Lebih lanjut, Yusuf menerangkan hasil inspeksi keselamatan pada angkutan orang dapat dilihat secara visual melalui stiker yang ditempel pada kaca depan kendaraan. Bagi kendaraan yang dinyatakan lulus rampcheck akan diberi stiker sebagai tanda memenuhi aspek, sedangkan kendaraan yang tidak memenuhi aspek administrasi dan teknis saat rampcheck akan ditempelkan stiker silang berwarna merah.

“Untuk masyarakat tolong diperhatikan stiker yang tertempel di kaca depan kendaraan yang akan dinaiki atau disewa. Apabila menemukan kendaraan dengan stiker silang warna merah, sebaiknya tidak menggunakan kendaraan tersebut karena terindikasi tidak memenuhi aspek keselamatan,” ucap Yusuf.
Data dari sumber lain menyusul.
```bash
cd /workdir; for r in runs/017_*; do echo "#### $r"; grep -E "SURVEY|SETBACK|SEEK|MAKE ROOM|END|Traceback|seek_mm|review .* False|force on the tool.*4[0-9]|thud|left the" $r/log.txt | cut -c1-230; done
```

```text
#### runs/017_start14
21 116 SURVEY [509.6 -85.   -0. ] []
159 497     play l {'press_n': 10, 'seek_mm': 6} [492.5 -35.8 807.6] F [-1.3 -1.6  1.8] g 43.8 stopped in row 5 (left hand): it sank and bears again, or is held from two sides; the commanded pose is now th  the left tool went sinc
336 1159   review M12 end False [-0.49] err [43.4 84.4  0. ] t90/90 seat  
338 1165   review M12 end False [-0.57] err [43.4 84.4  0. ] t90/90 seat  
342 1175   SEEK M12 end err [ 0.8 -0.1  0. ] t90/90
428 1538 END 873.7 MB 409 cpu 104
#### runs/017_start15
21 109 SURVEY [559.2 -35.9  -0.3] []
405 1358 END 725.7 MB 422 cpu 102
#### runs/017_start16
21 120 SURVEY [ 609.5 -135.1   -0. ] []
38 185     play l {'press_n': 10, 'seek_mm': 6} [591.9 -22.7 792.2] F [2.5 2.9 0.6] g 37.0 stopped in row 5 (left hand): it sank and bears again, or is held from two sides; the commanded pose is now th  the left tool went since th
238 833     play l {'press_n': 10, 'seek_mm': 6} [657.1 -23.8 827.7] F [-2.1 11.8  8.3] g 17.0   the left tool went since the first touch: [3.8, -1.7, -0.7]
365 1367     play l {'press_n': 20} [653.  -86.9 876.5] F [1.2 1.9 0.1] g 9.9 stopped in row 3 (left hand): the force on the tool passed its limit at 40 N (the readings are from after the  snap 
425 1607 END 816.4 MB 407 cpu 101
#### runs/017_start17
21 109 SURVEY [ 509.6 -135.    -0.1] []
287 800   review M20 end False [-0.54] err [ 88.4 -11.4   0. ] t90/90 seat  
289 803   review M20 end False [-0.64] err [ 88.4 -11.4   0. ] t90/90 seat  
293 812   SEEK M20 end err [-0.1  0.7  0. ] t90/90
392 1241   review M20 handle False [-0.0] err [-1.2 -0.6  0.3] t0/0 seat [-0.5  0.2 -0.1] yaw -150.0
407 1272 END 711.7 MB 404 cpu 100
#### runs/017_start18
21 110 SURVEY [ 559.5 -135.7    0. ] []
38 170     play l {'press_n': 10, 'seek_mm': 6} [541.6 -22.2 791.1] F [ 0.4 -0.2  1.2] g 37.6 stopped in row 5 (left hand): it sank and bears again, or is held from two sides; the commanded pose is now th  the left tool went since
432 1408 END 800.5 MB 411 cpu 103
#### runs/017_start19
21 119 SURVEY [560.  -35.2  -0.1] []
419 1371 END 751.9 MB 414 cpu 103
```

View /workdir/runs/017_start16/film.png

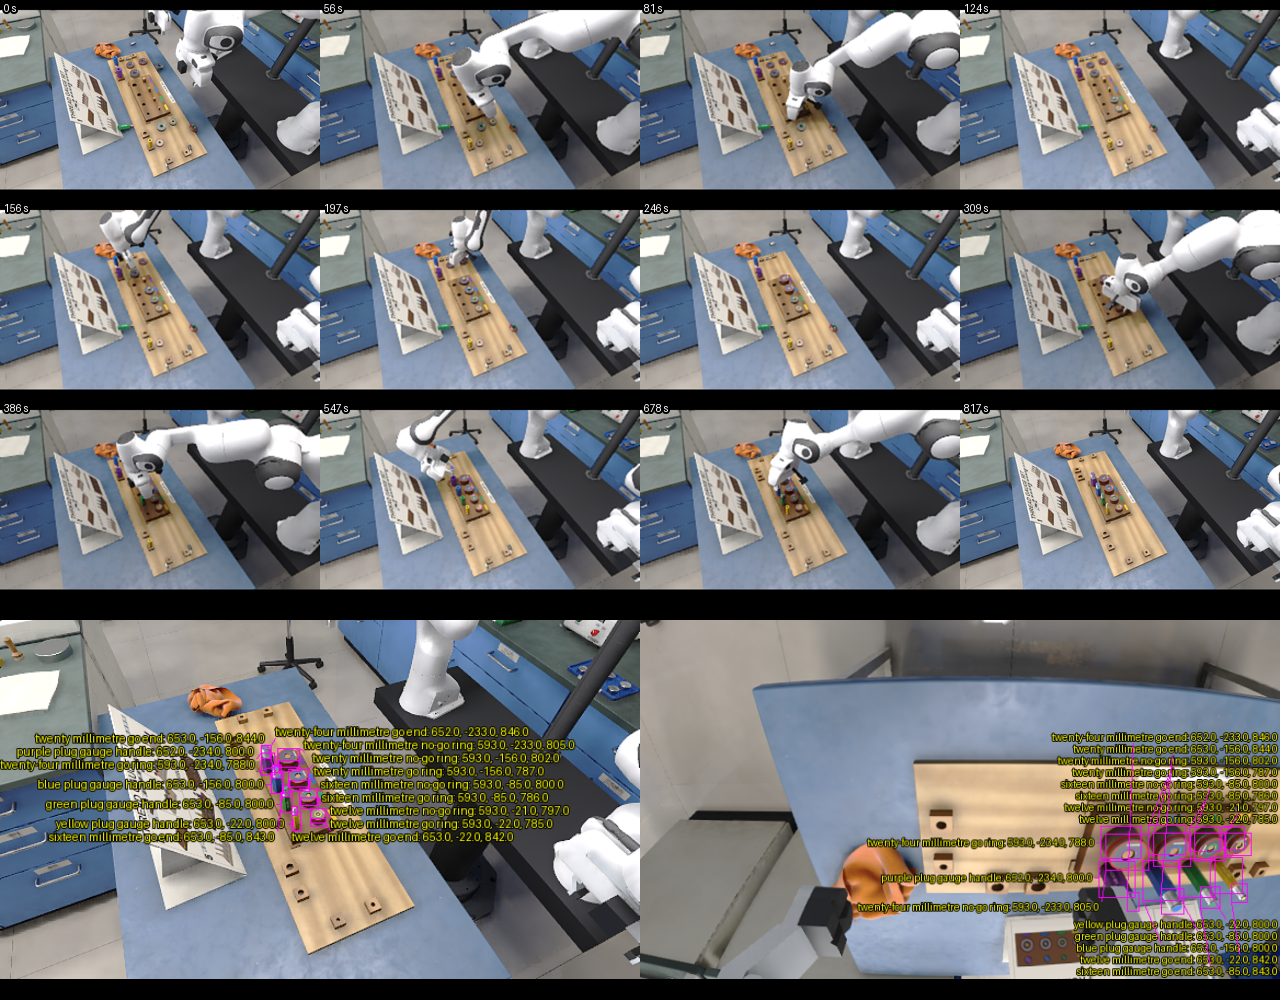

Selain dengan memperhatikan stiker yang tertempel di kaca depan kendaraan, Yusuf juga mengimbau masyarakat dapat menggunakan aplikasi dari Kemenhub yakni Mitra Darat untuk memeriksa status kelaikan jalan angkutan orang yang akan digunakan. Dalam aplikasi Mitra Darat, masyarakat dapat mengetahui status keselamatan kendaraan, meliputi masa berlaku uji berkala (KIR) hingga masa berlaku dokumen izin penyelenggaraan angkutan atau Kartu Pengawasan (KPS).

“Kementerian Perhubungan telah menyiapkan aplikasi Mitra Darat, masyarakat bisa melakukan pengecekan kondisi status kendaraan yang akan digunakan. Caranya dengan mengakses aplikasi Mitra Darat dan masukkan plat nomor kendaraan sehingga akan muncul status keselamatan kendaraan,” katanya.

Adapun bagi masyarakat yang akan bepergian atau mudik menggunakan kendaraan pribadi agar memastikan kondisi kendaraan dalam keadaan laik jalan dengan melakukan perawatan berkala di bengkel tepercaya. Hal lain yang tidak kalah penting, sambung Yusuf, pengemudi diimbau merencanakan rute perjalanan sejak awal, menyesuaikan kecepatan dengan kondisi cuaca dan jalan, serta menghindari genangan air yang berpotensi mengganggu kestabilan kendaraan.

“Pastikan juga kondisi pengemudi dalam keadaan sehat dan prima. Kami sarankan untuk beristirahat secara berkala setiap dua jam dan tidak memaksakan diri mengemudi lebih dari empat jam tanpa beristirahat,” pungkasnya.

Kegiatan ini turut dihadiri oleh narasumber lainnya di antaranya Plt. Sesditjen Perhubungan Darat, Ernita Titis Dewi; Direktur Prasarana Transportasi Jalan, Toni Tauladan; Kasubdit Lalu Lintas Antar Kota, Astri Widiani, dan Kabid Sarana dan Transportasi Jalan Dishub Kab. Bogor, Risnandar. (IS/WBW/MB).